Misalnya, bagaimana perangkat di lapangan memastikan bahwa bus-bus yang ditumpangi pemudik bisa tetap mematuhi protokol selama perjalanan? Jika di terminal keberangkatan jumlah penumpang bisa dibatasi, bagaimana memastikan bahwa bus-bus tidak akan menaikkan dan menambah penumpang di tengah jalan?
Tidak mudah pula mengawasi bahwa bus-bus hanya akan menurunkan penumpang di tempat yang telah ditentukan supaya penumpang bisa disaring. Bagaimana jika  saringan bocor karena penumpang turun di luar terminal? Apa sanksinya bagi penumpang dan operator bus yang menghindari pemeriksaan?
Hal-hal semacam itu masih jadi tanda tanya dan pemerintah harus sudah menjawabnya dengan skenario yang matang sebelum arus mudik semakin deras mengalir ke daerah.
Segala langkah dan kebijakan dalam pandemi Covid-19 memang tidak bebas dari risiko.

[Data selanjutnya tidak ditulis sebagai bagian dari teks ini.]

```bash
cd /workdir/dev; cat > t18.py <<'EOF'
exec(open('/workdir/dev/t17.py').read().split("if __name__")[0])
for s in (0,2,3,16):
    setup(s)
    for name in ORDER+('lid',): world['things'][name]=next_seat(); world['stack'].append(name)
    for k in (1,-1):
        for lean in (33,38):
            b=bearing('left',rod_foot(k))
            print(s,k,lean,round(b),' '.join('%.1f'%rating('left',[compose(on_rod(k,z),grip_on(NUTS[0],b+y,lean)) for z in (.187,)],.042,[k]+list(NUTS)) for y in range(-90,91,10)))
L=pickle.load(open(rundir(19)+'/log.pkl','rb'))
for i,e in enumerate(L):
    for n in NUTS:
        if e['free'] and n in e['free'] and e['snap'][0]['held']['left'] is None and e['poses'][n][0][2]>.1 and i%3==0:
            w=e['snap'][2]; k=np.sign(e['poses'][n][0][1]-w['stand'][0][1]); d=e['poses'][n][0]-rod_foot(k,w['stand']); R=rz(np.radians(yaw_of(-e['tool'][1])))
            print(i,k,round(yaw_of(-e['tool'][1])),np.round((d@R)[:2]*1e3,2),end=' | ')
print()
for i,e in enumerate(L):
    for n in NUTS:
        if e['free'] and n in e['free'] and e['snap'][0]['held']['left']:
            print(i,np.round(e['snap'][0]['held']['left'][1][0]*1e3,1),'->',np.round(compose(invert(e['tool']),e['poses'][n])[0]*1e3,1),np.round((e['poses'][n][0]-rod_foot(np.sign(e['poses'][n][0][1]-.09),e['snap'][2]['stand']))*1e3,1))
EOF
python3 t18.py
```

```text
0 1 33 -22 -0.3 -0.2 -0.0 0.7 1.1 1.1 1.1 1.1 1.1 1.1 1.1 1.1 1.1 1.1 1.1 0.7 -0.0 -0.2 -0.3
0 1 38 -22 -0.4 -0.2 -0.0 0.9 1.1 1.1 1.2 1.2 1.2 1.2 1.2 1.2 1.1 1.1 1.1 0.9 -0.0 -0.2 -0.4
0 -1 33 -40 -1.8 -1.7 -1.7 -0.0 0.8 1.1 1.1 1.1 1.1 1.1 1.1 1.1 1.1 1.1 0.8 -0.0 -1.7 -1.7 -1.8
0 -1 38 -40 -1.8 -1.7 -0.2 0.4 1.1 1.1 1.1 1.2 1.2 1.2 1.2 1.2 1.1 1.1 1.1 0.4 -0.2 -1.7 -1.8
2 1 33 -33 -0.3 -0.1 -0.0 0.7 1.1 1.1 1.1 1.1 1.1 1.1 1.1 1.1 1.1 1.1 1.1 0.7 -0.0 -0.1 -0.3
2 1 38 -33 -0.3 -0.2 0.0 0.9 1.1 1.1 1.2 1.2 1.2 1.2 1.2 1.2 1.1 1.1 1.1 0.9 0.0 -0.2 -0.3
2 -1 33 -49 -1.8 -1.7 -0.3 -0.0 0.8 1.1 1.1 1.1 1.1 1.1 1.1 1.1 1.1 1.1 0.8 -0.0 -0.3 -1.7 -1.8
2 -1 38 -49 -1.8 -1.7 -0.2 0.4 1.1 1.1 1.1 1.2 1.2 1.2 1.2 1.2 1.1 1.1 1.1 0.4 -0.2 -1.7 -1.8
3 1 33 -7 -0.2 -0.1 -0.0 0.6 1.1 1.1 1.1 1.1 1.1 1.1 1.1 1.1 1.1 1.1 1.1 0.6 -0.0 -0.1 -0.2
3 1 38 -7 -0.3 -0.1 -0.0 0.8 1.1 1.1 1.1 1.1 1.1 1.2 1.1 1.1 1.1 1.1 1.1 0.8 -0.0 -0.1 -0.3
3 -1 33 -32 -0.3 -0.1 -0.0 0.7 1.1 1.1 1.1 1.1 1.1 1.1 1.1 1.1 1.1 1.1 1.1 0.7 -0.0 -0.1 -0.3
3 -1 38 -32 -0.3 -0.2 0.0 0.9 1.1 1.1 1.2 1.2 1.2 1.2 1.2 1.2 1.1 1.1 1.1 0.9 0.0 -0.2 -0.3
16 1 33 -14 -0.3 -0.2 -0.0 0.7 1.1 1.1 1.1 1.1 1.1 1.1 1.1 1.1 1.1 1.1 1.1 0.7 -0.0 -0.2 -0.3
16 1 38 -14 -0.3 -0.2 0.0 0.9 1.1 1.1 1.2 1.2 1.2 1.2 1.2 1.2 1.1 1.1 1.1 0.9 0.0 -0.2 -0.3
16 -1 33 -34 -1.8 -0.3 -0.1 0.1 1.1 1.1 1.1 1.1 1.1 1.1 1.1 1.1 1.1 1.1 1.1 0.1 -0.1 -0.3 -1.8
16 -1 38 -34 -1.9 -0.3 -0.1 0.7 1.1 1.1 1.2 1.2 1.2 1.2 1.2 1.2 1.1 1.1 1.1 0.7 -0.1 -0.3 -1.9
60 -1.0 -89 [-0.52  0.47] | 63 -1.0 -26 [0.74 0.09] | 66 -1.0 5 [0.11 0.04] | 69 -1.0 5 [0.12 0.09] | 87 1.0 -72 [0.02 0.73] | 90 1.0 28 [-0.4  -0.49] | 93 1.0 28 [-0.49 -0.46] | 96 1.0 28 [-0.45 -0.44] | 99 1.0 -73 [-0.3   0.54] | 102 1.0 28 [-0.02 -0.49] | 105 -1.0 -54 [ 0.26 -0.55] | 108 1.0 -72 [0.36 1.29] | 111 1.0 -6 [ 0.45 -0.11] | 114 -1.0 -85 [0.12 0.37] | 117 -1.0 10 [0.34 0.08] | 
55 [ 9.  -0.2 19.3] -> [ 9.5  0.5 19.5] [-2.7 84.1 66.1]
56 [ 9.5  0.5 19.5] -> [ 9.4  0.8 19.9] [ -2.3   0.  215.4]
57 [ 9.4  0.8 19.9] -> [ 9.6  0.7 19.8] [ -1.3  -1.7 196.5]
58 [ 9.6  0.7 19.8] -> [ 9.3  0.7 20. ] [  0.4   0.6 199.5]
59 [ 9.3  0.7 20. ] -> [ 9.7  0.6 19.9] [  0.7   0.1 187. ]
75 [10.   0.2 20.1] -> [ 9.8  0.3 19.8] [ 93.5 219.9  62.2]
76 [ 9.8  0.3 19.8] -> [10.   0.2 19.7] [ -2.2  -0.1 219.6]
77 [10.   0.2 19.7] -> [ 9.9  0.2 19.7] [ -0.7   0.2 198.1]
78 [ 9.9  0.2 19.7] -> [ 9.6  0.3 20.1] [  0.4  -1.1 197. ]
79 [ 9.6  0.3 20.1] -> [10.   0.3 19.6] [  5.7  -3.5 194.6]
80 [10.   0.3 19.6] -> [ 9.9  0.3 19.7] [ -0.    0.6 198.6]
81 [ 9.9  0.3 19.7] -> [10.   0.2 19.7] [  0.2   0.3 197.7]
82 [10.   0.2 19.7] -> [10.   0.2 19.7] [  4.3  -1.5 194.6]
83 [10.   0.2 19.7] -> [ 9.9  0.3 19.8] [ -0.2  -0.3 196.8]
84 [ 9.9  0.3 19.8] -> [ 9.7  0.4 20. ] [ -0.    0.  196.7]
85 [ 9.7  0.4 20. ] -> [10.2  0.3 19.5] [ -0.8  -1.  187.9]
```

Di sisi lain sekadar mengharapkan kesadaran masyarakat dengan hanya bertumpu pada imbauan sepertinya tidak akan cukup untuk memerangi Covid-19 di Indonesia. Langkah maju-mundur dalam menyiapkan mudik bisa membuat upaya Pembatasan Sosial Skala Besar serta social & physical distancing yang selama ini dilakukan seketika ambyar.Â
Jikalau terlambat mematangkan skenario mudik, sama artinya pemerintah melempar keranjang Corona ke daerah di mana daerah dengan kapasitas dan kapabilitas serba tidak seragam mau tidak mau harus siap menerimanya. Dan sedikit saja tidak siap, keranjang itu bisa berceceran dan meluber isinya.
Semoga itu tidak terjadi. Semoga Indonesia bisa berlari kencang untuk mengejar Corona dan menendang keluar Covid-19 jauh-jauh.